Robert C. Castel explique dans son article qu’une zone d’exclusion aérienne veut en l’occurence dire un affrontement aérien total entre l’OTAN et la Russie, ce qui pourrait, en cas d’échec de l’OTAN à reprendre le contrôle du ciel ukrainien, aussi potentiellement donner des arguments à une mesure de fermeture du sol ukrainien. Autrement dit, en bout de course : une intervention au sol des troupes de l’OTAN.

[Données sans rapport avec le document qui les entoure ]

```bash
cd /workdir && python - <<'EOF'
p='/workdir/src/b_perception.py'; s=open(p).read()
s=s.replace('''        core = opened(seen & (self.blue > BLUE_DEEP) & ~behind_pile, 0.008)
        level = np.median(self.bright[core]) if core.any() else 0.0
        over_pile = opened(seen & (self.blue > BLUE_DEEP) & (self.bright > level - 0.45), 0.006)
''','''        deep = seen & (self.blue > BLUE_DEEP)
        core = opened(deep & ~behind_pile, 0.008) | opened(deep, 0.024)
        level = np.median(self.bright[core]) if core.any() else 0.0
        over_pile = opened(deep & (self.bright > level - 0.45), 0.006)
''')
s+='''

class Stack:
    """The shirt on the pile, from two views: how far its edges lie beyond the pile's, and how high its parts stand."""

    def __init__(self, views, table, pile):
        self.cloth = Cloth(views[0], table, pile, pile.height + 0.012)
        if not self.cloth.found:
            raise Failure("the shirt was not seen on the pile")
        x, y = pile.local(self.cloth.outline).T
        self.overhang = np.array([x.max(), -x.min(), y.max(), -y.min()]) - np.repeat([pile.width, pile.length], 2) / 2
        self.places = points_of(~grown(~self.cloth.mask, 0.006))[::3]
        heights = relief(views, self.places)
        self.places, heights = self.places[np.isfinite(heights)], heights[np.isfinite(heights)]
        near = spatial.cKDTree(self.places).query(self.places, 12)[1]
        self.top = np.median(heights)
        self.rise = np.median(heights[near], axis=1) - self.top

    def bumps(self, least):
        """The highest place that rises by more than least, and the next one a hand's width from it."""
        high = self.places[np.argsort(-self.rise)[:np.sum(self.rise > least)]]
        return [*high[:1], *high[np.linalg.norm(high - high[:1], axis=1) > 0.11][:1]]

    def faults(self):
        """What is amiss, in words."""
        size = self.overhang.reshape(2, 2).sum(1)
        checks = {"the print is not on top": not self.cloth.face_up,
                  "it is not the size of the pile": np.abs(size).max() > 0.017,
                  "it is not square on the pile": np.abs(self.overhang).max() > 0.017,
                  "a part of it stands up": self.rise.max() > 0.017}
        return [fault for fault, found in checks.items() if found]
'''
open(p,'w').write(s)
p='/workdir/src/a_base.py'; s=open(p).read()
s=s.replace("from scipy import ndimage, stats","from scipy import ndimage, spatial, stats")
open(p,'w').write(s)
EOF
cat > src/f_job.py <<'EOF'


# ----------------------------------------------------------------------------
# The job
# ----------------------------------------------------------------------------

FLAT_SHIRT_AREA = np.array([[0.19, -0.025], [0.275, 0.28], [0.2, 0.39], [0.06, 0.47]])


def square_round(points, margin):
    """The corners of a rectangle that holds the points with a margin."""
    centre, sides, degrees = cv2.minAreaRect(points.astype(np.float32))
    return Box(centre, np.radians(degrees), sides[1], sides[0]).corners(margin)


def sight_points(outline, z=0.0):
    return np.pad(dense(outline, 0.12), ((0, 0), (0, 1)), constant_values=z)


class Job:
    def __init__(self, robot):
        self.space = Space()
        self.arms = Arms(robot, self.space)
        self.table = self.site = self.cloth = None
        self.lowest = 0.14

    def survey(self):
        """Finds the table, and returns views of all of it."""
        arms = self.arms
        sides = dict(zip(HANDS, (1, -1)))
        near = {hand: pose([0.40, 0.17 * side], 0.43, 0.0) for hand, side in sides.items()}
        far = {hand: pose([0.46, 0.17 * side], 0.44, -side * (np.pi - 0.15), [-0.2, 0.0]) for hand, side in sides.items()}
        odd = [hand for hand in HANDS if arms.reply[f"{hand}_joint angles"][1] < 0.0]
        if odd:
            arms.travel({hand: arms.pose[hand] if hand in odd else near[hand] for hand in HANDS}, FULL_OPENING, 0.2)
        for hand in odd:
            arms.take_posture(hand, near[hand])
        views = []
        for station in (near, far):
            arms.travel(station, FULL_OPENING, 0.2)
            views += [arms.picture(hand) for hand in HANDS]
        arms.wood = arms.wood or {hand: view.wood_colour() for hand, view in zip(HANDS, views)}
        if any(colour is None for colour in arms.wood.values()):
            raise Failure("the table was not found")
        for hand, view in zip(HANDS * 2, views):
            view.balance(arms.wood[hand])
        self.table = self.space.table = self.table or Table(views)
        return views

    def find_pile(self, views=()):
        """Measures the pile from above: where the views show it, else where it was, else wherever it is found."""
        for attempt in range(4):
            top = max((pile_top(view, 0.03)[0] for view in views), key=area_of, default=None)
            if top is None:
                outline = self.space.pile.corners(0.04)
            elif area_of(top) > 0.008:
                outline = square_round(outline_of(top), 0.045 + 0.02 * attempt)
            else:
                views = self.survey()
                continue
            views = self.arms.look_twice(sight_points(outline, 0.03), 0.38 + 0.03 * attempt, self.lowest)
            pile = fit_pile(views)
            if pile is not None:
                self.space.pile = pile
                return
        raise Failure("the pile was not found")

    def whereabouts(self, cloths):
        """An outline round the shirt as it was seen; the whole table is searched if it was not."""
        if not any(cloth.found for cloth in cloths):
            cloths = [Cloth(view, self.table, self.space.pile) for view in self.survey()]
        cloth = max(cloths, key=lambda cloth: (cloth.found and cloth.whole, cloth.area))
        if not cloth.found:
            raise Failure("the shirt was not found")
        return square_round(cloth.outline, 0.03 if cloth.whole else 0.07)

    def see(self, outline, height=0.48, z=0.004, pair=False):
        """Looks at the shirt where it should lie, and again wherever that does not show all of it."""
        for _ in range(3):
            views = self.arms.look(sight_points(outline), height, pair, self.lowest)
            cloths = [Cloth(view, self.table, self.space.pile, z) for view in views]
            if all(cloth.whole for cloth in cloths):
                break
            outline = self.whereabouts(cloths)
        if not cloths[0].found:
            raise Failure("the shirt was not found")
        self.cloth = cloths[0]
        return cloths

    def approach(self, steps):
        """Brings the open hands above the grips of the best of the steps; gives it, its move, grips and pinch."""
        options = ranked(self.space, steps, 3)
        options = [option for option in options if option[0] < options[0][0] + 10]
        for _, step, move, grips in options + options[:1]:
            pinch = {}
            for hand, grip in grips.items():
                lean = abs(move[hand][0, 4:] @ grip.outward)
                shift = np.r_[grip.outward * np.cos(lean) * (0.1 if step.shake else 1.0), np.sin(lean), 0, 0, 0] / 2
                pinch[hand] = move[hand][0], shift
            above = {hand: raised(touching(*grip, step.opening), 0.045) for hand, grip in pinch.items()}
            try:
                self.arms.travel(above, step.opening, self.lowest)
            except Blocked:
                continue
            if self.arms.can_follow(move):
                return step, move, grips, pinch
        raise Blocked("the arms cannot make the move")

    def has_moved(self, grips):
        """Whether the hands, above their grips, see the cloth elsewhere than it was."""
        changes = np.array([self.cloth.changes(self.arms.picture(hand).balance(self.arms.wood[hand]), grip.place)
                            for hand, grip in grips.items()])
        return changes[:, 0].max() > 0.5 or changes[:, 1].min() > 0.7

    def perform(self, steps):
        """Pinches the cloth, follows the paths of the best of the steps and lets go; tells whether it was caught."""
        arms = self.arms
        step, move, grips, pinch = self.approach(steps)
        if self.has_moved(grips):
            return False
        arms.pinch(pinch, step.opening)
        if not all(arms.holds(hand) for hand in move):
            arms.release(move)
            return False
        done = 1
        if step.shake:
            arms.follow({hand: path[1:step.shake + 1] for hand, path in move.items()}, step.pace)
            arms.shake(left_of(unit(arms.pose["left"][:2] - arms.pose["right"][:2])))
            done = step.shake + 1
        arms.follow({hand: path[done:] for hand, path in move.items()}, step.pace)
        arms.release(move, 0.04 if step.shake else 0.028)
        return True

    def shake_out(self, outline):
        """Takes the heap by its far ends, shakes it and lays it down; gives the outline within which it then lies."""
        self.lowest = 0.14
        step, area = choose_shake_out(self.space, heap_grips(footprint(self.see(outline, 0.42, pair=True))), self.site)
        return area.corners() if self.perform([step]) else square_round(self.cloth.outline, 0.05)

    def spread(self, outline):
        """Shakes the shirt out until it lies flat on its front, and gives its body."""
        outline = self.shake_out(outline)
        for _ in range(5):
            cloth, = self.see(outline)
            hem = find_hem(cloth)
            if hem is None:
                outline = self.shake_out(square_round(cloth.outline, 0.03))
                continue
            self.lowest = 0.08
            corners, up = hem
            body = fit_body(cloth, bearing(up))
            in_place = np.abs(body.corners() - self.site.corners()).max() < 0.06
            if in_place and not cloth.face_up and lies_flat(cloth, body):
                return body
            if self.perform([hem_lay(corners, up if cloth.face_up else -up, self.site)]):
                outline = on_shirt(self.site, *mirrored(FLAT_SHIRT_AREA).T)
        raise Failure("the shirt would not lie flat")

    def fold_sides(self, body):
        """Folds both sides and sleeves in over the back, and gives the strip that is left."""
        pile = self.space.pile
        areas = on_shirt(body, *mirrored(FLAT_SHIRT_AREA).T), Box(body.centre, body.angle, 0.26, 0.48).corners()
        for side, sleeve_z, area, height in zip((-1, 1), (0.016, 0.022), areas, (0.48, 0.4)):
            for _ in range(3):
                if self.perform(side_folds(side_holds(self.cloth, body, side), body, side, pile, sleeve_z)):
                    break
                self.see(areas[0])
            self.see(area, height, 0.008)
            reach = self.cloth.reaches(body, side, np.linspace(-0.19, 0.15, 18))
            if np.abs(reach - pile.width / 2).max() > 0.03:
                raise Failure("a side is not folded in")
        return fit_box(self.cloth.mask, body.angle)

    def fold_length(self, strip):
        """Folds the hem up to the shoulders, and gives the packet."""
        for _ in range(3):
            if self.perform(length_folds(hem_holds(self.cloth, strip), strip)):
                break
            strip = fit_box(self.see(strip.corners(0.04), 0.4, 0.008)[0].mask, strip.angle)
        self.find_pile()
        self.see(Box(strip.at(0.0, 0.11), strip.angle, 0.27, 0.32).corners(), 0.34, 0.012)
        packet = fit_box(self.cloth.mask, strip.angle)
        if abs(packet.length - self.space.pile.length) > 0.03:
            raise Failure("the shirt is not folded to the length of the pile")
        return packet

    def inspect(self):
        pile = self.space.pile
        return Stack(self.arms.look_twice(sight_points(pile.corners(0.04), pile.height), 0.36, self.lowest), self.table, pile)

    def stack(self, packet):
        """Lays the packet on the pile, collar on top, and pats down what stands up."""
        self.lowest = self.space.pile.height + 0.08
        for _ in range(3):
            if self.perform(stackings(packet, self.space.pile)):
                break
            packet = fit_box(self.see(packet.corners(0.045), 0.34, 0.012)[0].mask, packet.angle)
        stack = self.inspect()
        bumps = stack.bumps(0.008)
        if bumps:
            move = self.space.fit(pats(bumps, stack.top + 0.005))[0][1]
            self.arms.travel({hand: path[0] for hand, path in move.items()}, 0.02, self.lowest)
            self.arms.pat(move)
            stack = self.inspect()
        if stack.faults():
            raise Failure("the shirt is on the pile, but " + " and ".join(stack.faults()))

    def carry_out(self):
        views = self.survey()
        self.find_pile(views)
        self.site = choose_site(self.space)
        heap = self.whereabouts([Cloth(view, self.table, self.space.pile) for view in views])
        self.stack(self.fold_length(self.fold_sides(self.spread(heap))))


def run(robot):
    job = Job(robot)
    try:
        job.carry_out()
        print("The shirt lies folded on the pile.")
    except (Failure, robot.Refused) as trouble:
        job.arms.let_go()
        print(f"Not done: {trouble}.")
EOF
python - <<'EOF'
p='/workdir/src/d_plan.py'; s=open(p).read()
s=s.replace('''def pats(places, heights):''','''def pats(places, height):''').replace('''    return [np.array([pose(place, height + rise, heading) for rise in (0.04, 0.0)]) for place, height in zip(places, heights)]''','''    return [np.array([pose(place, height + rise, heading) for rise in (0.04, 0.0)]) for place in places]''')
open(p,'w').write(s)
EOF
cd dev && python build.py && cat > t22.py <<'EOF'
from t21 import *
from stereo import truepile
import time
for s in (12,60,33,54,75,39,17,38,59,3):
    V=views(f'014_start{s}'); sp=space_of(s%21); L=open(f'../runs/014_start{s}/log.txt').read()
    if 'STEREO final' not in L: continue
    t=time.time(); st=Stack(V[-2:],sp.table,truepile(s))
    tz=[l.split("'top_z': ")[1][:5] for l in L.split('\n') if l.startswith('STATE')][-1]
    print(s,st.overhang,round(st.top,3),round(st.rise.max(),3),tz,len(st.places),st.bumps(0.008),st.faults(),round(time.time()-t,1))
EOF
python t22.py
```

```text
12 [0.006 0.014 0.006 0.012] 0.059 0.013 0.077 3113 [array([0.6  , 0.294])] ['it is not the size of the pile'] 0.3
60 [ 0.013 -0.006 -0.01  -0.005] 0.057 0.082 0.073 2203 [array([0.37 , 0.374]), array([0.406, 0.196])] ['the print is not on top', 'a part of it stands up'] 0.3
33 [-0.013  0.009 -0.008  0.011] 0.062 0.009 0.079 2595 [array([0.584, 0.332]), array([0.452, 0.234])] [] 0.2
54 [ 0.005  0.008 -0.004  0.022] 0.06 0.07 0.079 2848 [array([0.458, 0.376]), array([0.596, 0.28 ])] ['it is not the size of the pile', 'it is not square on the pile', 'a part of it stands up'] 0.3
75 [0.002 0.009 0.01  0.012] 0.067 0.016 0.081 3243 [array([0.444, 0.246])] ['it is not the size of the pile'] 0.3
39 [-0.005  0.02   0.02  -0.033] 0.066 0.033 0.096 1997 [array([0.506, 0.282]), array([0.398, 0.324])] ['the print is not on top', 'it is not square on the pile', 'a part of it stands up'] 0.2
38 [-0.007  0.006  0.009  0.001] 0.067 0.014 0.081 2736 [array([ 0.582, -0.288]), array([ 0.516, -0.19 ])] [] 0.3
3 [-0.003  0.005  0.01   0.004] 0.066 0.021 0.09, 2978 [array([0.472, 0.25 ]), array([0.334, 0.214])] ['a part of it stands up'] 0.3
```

Selon Castel, cette mesure, contrairement à ce que l’on pourrait penser, n’aurait pas un rôle de parapluie tactique de protection aérienne mais deviendrait un puissant outil offensif stratégique, en ce qu’elle jetterait les jalons d’une intervention au sol. Castel déclare que les objectifs humanitaires ne doivent pas empêcher d’appréhender le conflit actuel avec un « pragmatisme sceptique ».

Il conclut en expliquant que décider d’une fermeture de l’espace aérien au-dessus de l’Ukraine reviendrait à ouvertement déclarer la guerre à la Russie, ajoutant que tout ceux pensant le contraire ont perdu le sens des réalités.